ICE DAMS 101

Friday, January 24th, 2014 - Post by Betsy Pond

While Icicles look somewhat magical and remind us that winter has arrived, they are in fact an indication that something is wrong in that home.  Usually that something is the dreaded ice dam.

Let me give you a definition of an ice dam and why it occurs:  An ice dam is a block of ice that forms at the edge of the roof preventing the melting snow from properly draining off the roof.  The melted water backs up behind the ice dam and remains a liquid.  Since roofing systems are designed for water to run downhill rather than up, the water will find a path of least resistance to escape, and it finds cracks and openings in the exterior roof into the attic through the walls and ceiling.

If you have an ice dam, there is very little you could have done to prevent its formation.  Even though code requires that roofing underlayment be installed 24 inches from the eave, it is merely a preventive measure rather, than a guarantee, that water will not back up and find a way into the interior.   As heat rises, the air in your attic is warmest at the top and coolest at the eaves – and that is why snow on the roof will begin to melt first at the top and refreezes when it reaches the cooler eaves.
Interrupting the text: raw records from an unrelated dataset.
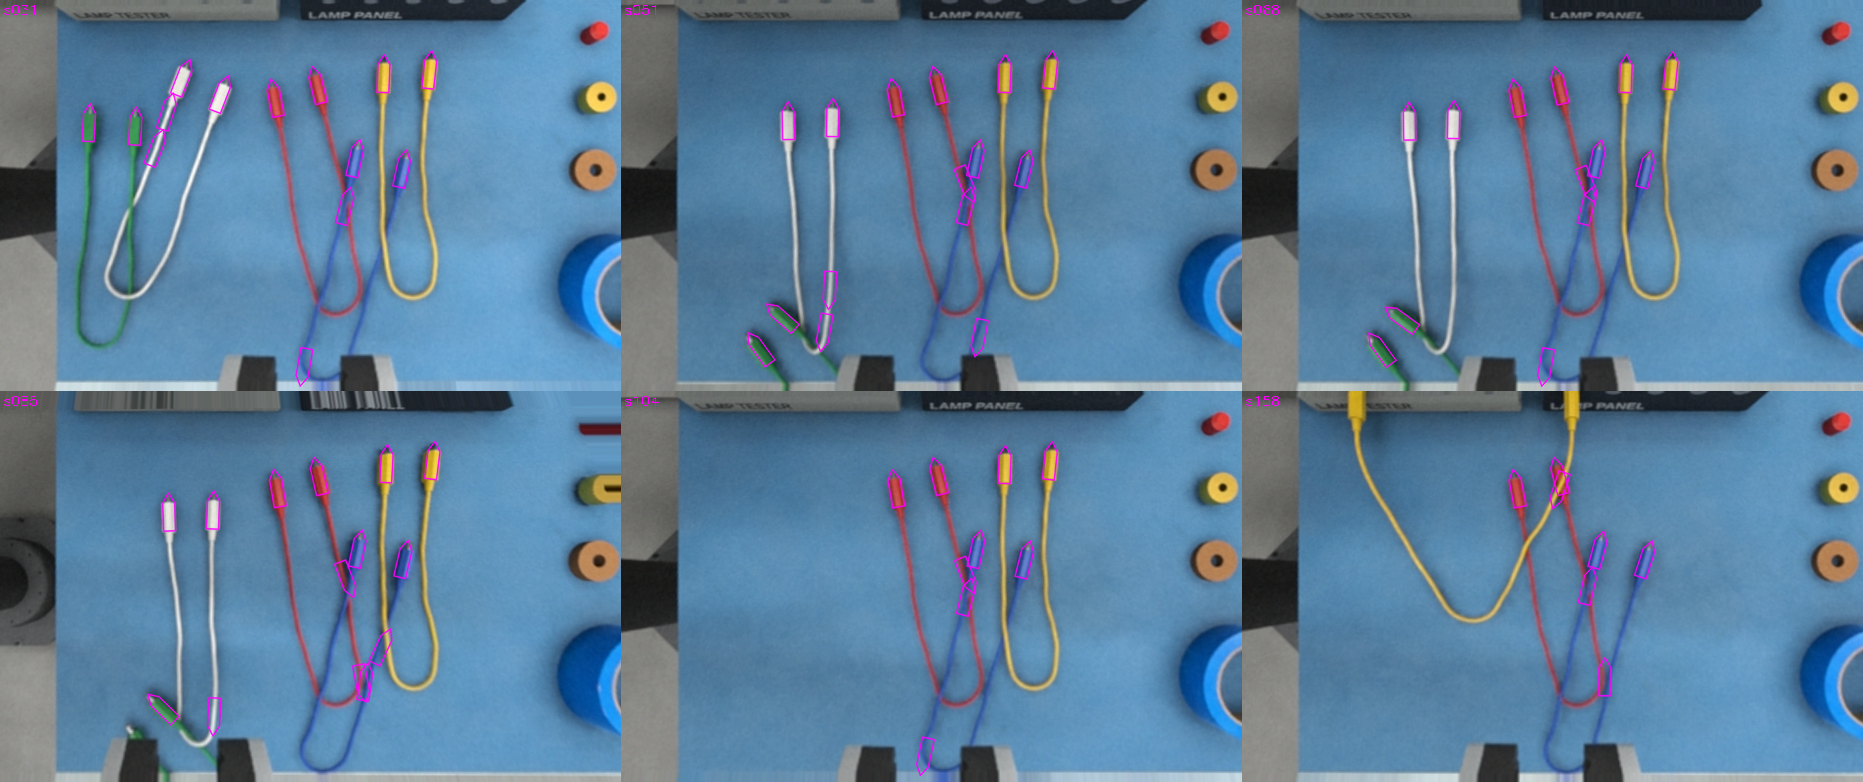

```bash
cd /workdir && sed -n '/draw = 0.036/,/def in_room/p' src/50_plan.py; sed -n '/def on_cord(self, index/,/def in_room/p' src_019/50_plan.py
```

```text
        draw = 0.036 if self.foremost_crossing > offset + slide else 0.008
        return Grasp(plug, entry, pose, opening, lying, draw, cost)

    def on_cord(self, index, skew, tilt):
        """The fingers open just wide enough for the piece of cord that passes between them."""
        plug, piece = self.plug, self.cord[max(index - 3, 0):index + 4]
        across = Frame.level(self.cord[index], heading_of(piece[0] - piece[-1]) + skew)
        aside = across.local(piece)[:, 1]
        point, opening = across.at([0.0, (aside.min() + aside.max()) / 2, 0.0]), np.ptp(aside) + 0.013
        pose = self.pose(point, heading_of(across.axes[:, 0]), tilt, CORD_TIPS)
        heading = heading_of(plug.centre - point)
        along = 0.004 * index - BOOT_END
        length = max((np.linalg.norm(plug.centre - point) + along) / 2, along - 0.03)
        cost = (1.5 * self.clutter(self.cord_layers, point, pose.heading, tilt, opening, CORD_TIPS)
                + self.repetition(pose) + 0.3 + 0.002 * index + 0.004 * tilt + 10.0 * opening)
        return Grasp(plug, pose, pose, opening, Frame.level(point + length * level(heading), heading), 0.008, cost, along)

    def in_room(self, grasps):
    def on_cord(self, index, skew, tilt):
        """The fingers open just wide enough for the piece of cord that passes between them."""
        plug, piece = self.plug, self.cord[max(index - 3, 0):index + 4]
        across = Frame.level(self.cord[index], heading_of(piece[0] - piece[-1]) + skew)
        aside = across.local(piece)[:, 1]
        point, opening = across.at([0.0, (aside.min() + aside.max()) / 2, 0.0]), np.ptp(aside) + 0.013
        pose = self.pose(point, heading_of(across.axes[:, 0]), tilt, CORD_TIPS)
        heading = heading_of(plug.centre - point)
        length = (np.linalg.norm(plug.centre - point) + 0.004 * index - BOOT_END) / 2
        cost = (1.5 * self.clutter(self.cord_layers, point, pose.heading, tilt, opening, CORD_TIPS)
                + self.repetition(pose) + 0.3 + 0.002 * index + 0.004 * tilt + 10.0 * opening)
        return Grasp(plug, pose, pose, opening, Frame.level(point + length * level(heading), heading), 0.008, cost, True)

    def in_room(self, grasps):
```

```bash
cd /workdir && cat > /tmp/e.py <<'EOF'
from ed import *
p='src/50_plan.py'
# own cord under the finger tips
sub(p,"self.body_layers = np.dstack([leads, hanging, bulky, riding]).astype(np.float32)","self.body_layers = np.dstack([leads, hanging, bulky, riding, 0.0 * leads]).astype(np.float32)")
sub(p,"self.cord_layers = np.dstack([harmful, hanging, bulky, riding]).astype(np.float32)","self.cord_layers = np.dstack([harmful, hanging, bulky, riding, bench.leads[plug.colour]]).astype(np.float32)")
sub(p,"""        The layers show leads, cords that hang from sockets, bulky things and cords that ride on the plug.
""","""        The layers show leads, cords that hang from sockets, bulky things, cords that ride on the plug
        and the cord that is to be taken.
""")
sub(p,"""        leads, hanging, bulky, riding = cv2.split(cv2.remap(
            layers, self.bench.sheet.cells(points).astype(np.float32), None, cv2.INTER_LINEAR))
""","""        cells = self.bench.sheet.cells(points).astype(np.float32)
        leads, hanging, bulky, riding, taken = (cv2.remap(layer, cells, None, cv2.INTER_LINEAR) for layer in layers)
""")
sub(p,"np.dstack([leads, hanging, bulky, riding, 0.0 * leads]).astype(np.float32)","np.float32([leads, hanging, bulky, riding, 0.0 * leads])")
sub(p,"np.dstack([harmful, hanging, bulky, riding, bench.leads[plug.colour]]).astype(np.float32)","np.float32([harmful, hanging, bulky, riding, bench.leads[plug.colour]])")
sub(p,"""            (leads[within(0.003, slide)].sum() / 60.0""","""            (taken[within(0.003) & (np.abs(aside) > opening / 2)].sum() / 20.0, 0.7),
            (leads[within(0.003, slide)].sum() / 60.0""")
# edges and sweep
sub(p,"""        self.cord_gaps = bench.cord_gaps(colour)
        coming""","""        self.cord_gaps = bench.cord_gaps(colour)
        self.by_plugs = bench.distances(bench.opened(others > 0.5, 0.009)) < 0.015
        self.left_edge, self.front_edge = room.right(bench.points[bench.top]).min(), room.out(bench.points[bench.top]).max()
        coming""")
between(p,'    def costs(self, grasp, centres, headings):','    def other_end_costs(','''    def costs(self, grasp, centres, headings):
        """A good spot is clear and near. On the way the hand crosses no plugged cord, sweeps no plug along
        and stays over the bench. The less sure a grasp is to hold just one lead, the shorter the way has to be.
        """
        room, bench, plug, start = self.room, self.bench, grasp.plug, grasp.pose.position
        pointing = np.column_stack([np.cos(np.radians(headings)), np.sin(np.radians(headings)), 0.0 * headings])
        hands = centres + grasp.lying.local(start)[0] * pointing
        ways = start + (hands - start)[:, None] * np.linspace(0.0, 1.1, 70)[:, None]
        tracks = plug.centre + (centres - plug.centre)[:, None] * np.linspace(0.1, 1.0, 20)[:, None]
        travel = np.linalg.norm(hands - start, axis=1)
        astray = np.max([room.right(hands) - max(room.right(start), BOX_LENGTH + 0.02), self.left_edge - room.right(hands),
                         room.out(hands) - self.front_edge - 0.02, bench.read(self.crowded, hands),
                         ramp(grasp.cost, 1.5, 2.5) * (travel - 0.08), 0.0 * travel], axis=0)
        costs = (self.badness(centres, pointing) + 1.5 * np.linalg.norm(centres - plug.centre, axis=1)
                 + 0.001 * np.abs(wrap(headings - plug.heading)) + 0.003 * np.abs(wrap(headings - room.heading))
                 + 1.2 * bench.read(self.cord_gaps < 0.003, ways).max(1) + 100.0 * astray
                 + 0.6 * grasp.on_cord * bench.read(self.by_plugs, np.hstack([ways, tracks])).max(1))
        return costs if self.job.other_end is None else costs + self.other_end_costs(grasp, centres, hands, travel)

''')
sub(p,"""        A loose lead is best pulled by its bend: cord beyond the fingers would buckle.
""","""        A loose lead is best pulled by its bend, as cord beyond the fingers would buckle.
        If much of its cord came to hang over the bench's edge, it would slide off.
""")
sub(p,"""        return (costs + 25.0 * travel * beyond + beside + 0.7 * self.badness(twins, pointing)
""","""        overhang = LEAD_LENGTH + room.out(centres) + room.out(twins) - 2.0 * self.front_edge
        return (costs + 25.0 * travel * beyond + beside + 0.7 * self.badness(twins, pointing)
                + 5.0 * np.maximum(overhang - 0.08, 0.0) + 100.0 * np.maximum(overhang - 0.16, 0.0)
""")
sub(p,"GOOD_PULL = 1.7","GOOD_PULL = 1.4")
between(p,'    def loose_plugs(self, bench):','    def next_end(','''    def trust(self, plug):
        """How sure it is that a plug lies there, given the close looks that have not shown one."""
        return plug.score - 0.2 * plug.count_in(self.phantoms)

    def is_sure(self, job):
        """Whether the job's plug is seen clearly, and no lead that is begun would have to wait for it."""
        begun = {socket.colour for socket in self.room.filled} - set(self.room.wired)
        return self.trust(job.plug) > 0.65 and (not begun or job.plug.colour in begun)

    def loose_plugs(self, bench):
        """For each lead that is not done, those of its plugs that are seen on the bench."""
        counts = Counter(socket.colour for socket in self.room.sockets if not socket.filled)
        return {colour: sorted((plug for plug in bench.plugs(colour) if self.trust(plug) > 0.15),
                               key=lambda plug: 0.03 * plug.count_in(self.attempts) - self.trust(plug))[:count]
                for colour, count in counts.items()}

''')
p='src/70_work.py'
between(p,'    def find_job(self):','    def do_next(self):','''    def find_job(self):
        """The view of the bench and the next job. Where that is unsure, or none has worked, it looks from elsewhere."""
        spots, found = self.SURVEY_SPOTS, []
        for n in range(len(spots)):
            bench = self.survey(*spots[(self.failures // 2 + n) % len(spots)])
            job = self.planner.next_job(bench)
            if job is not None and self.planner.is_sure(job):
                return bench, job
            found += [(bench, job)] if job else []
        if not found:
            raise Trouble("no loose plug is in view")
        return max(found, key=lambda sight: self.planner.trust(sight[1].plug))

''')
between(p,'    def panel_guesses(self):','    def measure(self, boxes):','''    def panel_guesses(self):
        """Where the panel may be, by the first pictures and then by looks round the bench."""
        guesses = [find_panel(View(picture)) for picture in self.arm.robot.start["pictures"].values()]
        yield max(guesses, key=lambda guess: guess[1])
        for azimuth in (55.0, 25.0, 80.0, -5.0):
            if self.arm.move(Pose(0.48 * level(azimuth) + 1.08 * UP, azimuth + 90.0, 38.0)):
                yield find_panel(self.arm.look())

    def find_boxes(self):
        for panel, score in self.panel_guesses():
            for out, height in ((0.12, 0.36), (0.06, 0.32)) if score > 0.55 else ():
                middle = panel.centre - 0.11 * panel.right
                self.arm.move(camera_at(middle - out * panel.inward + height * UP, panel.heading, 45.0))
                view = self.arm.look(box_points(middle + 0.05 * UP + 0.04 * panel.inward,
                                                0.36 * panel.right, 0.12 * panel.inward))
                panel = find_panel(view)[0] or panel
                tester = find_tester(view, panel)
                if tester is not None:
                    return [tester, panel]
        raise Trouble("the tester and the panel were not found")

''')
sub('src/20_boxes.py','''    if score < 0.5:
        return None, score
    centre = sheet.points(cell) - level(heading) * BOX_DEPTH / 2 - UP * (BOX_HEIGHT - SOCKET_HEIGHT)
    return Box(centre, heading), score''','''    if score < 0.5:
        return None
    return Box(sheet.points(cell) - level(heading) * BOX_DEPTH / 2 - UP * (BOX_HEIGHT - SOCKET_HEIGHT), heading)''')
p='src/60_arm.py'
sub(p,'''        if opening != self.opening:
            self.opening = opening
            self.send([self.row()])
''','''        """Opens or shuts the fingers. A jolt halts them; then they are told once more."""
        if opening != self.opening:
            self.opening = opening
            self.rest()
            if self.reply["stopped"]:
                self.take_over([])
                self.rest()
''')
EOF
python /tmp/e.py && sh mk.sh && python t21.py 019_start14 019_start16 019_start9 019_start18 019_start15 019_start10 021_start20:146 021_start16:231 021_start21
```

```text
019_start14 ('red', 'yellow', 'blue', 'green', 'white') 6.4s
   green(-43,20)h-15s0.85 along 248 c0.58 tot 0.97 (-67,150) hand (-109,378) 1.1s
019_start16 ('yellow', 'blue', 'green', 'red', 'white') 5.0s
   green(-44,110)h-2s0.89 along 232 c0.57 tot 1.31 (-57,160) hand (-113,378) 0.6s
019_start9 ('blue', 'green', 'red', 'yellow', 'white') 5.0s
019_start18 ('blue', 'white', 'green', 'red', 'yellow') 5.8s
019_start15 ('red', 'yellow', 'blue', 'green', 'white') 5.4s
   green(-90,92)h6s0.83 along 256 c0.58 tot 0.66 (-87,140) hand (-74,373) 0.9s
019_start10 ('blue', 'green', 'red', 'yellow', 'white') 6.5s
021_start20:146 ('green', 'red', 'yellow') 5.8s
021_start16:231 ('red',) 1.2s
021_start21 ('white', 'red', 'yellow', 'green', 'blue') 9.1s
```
Because damage from ice dams is not covered by either roofing contractors or manufacturers, if you have interior damage, please contact your insurance company immediately.  Do not make arrangements for repair until the ceilings and walls are dry.  Take pictures of the interior damage, but under no circumstances try to get on the roof.

To help avoid ice dams, make sure your attic is well insulated and properly ventilated.

Once an ice dam forms, there is nothing you can do – it will normally go away on its own.  About all you can do is arm yourself with buckets, mops and tarps for the furniture.